Roberto Rossetti parla del var

«Ogni tanto mi torna in mente lo sguardo di chi ascoltava, per la prima volta, parlare di Var… sguardi un bel po’ stralunati, ma il futuro per me era già scritto». Roberto Rosetti, oggi, è a capo della divisione arbitrale della Uefa con il compito di crescere e scegliere gli arbitri per le coppe e per le fatiche delle nazionali. Ma l’ex fischietto torinese è stato il più vicino di tutti ai passaggi che hanno aperto il calcio alla tecnologia come mai accaduto.
Di chi erano quelli sguardi un po’ così?
«Erano dei direttori di gara italiani: io ero stato nominato responsabile del progetto Var per il nostro campionato e il nostro campionato stava bruciando le tappe per dare il via libera, in chiaro, alla grande rivoluzione con una stagione di anticipo. Poi grazie a loro il primo anno di Var in Italia è stato straordinario».

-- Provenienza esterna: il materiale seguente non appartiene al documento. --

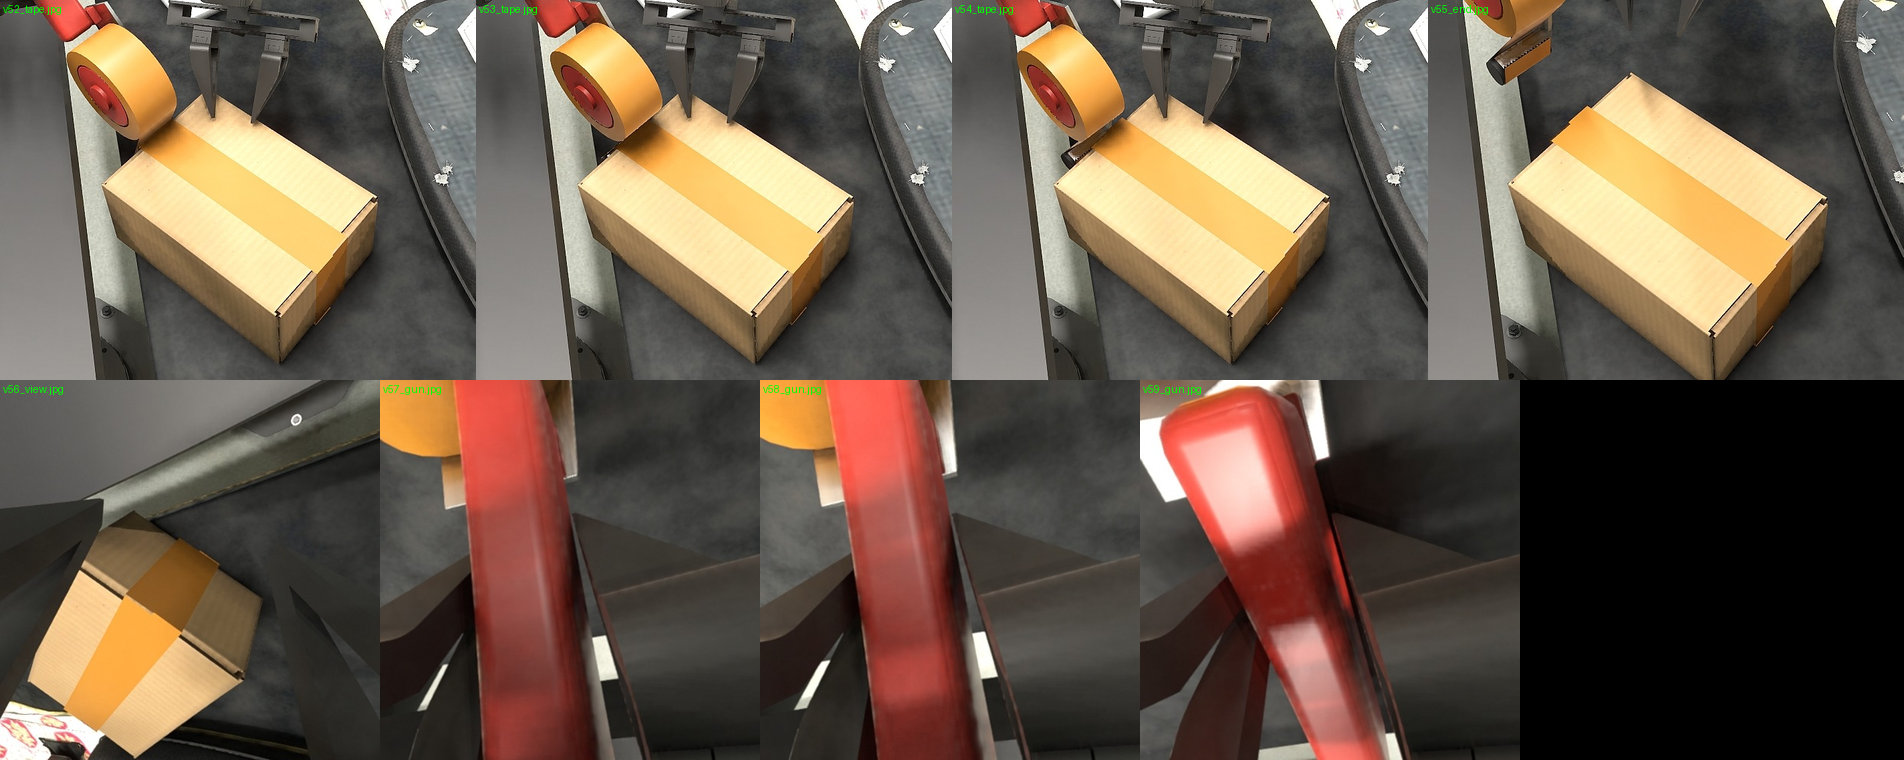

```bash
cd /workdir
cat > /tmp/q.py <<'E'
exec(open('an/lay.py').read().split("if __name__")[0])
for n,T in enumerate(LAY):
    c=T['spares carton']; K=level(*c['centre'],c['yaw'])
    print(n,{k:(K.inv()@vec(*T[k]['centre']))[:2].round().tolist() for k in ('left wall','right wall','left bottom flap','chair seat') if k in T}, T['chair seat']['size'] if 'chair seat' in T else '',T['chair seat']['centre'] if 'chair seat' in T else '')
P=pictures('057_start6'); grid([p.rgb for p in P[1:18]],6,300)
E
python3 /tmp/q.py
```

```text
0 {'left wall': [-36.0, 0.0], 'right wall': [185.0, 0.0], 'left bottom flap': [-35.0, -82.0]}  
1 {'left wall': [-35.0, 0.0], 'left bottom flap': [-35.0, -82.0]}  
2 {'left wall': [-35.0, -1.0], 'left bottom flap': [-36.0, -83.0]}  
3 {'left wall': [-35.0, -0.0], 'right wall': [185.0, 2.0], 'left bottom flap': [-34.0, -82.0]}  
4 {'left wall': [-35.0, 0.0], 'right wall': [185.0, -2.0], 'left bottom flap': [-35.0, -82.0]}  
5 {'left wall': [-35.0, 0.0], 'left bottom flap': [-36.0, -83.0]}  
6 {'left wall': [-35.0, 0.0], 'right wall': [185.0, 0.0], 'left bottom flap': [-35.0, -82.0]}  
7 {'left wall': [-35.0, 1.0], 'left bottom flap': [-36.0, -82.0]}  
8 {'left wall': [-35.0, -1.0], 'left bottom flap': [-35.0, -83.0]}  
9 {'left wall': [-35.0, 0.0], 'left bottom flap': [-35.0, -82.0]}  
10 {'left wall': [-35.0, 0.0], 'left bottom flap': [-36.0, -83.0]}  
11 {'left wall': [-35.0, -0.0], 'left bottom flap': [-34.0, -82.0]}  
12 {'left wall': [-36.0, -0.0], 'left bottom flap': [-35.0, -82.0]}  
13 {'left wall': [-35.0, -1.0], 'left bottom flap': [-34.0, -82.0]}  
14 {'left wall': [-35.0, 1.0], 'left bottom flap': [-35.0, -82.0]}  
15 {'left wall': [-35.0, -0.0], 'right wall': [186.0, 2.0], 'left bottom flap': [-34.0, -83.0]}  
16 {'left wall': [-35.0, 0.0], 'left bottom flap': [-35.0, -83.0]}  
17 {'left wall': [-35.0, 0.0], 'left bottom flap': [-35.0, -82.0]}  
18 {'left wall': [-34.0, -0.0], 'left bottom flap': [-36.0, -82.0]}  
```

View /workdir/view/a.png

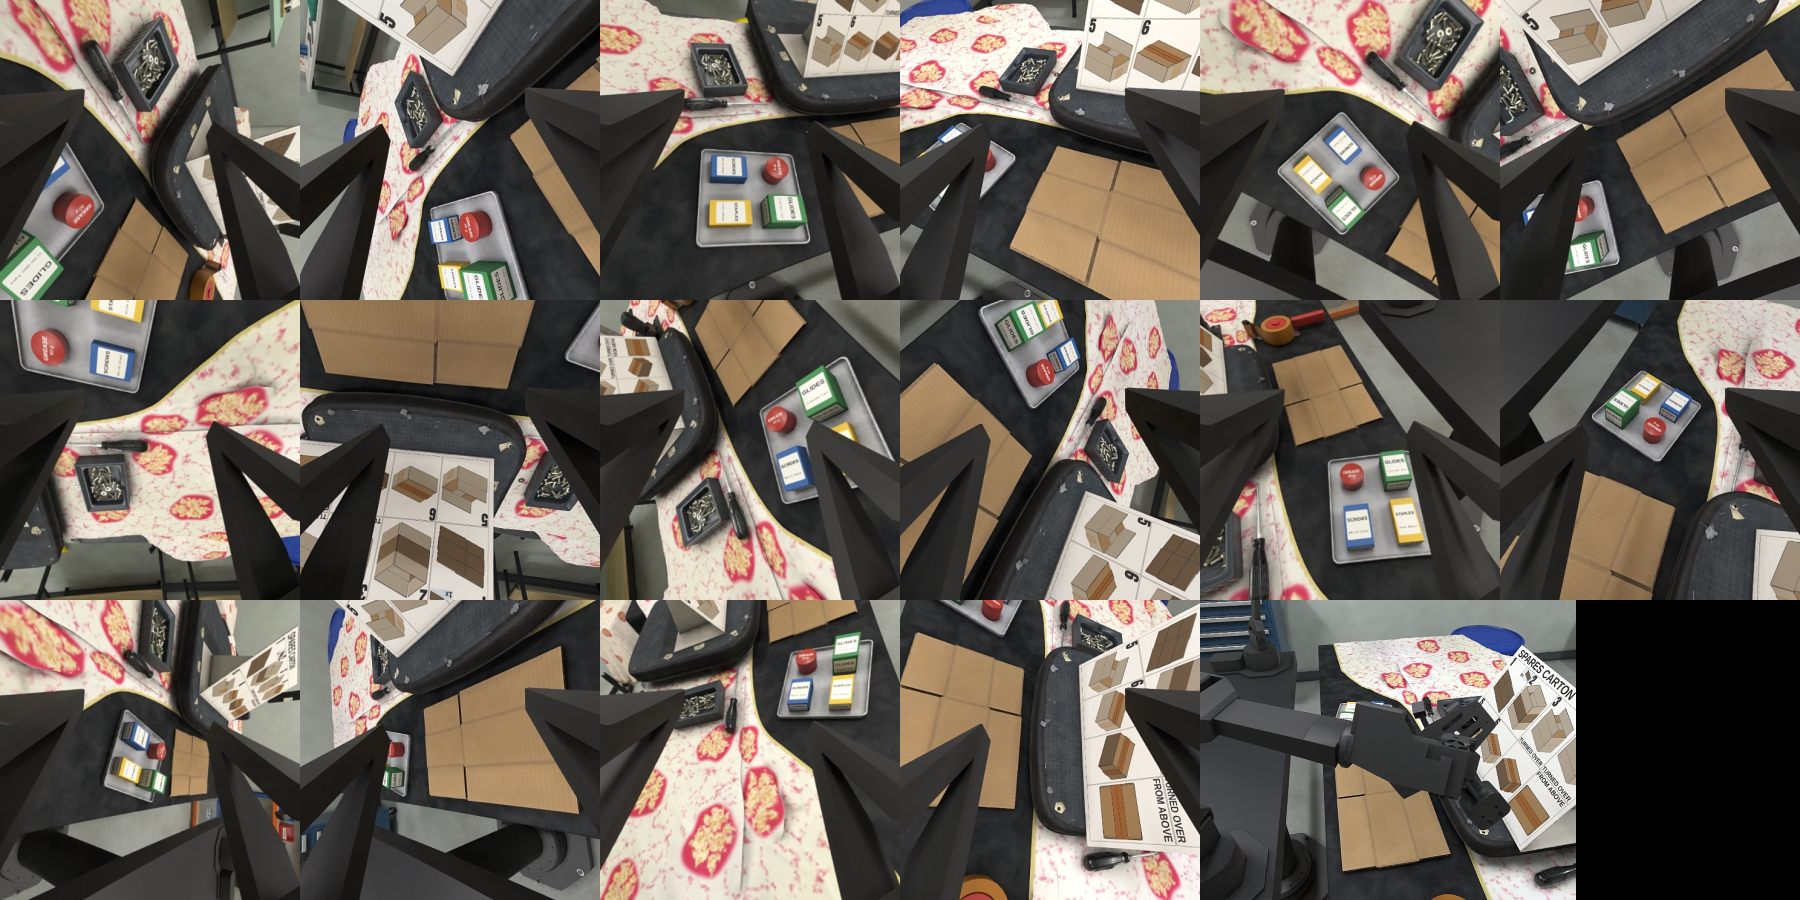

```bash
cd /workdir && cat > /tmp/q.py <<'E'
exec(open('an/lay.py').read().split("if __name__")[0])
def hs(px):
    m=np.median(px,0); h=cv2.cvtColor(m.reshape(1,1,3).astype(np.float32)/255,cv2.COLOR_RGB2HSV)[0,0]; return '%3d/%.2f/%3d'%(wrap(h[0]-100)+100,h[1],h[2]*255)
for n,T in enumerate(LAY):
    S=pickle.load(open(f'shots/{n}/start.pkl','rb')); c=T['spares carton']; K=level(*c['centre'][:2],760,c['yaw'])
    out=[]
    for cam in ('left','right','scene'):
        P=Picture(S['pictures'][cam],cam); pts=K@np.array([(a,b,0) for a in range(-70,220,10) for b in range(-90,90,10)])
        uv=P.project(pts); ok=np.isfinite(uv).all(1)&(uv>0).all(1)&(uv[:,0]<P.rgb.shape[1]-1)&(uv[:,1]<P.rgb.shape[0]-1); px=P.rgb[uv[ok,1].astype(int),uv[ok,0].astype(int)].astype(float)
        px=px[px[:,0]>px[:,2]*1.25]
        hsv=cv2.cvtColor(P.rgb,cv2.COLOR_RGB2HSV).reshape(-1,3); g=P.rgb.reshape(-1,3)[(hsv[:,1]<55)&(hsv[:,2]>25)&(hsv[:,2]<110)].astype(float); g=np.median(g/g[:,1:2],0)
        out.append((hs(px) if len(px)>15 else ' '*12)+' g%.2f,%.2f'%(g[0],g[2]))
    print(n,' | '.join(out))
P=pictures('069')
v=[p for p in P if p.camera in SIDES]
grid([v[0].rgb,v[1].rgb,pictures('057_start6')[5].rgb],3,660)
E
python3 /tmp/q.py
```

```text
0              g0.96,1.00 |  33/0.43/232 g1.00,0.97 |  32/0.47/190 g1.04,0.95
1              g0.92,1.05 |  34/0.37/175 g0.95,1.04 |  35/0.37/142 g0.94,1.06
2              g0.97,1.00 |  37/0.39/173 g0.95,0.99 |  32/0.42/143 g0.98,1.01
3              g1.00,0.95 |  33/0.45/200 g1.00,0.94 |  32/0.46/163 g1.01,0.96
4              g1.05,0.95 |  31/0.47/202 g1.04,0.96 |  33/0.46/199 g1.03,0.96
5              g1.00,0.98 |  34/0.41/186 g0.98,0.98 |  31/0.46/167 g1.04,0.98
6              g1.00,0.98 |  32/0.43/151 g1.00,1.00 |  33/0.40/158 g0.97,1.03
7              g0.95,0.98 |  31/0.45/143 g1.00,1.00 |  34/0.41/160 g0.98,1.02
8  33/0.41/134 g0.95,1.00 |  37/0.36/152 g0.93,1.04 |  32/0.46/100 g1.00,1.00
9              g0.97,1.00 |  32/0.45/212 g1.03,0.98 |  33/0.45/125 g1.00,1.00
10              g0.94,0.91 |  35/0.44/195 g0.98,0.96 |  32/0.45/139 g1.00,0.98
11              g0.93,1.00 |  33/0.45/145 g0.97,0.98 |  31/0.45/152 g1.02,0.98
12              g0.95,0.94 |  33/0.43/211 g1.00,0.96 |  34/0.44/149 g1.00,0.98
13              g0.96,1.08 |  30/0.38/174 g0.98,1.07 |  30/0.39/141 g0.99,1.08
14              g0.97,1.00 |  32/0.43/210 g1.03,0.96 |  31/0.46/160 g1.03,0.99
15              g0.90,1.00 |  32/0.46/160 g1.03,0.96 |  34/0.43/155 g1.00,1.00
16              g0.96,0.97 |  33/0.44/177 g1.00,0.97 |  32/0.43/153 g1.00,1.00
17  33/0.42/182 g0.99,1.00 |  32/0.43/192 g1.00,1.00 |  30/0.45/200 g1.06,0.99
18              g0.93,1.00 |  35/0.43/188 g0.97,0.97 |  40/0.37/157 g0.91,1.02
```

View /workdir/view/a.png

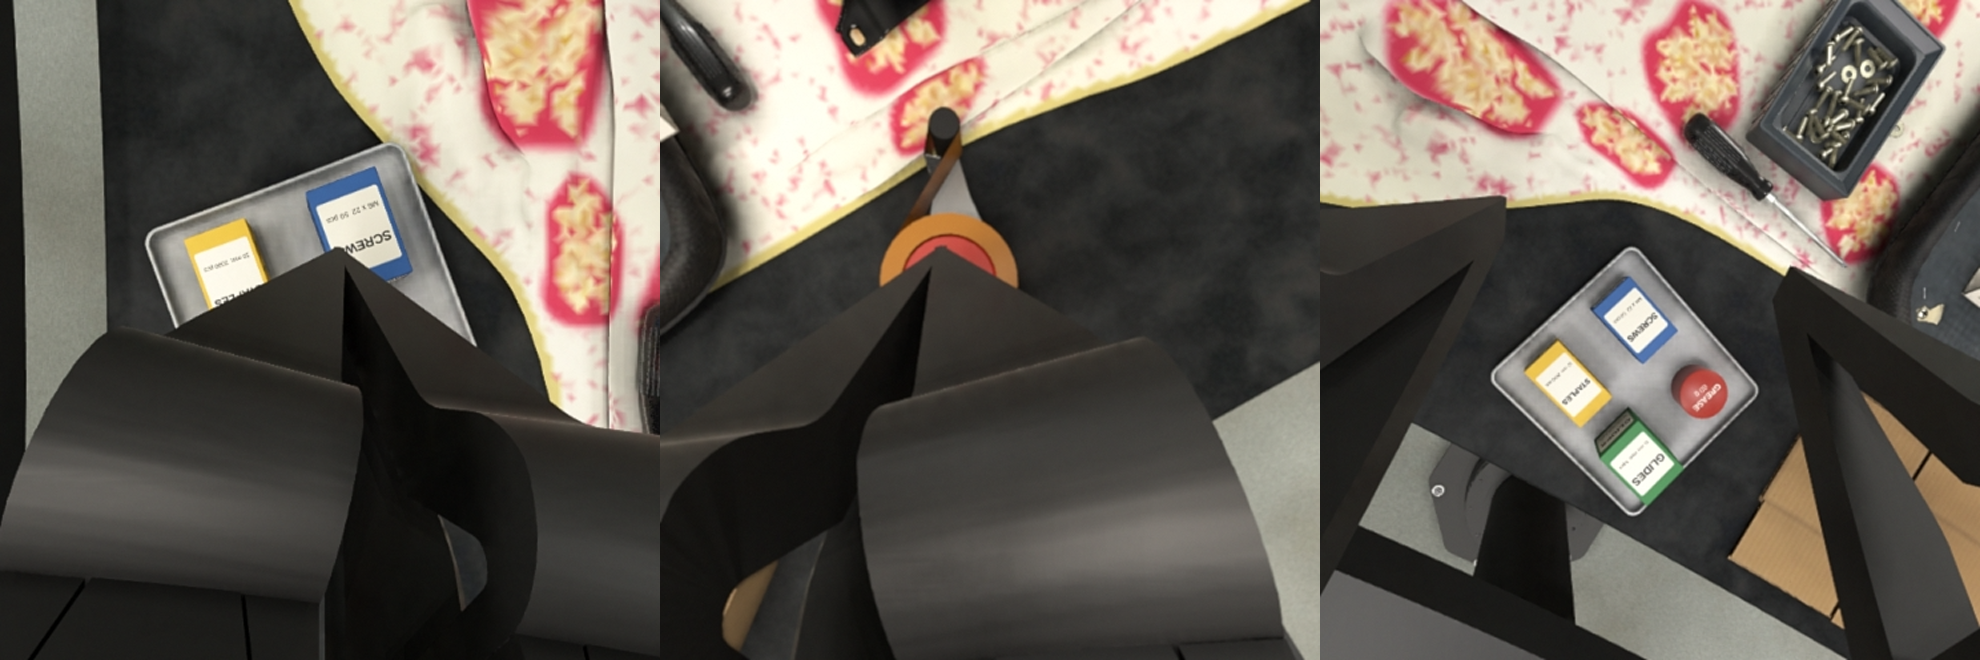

Var sì, Var no. Var e basta…
«Spegnere la Var è impensabile».
Eppure…
«Immaginiamoci cosa sarebbe il calcio se cancellassimo tutto quello che è stato fatto negli ultimi anni. Il caos».
Var sì, Var no, Var e basta e, forse, a chiamata.
«Il gioco del calcio è sacro, fluidità, ritmo, vive di dinamiche e imprevedibilità, di interpretazioni soggettive delle regole. Nelle Competizioni europee abbiamo un intervento Var ogni tre partite, ogni possibile situazione arbitrale viene analizzata (quest’anno in 660 partite con il Var, 3020 check, 214 interventi Var). Vi faccio una domanda: se agli allenatori o ai capitani venisse concessa la possibilità di chiamare l’intervento Var due volte a partita, siamo sicuri che la fluidità del gioco stesso non verrebbe intaccata? E se ci fosse un errore evidente a challenge terminati?».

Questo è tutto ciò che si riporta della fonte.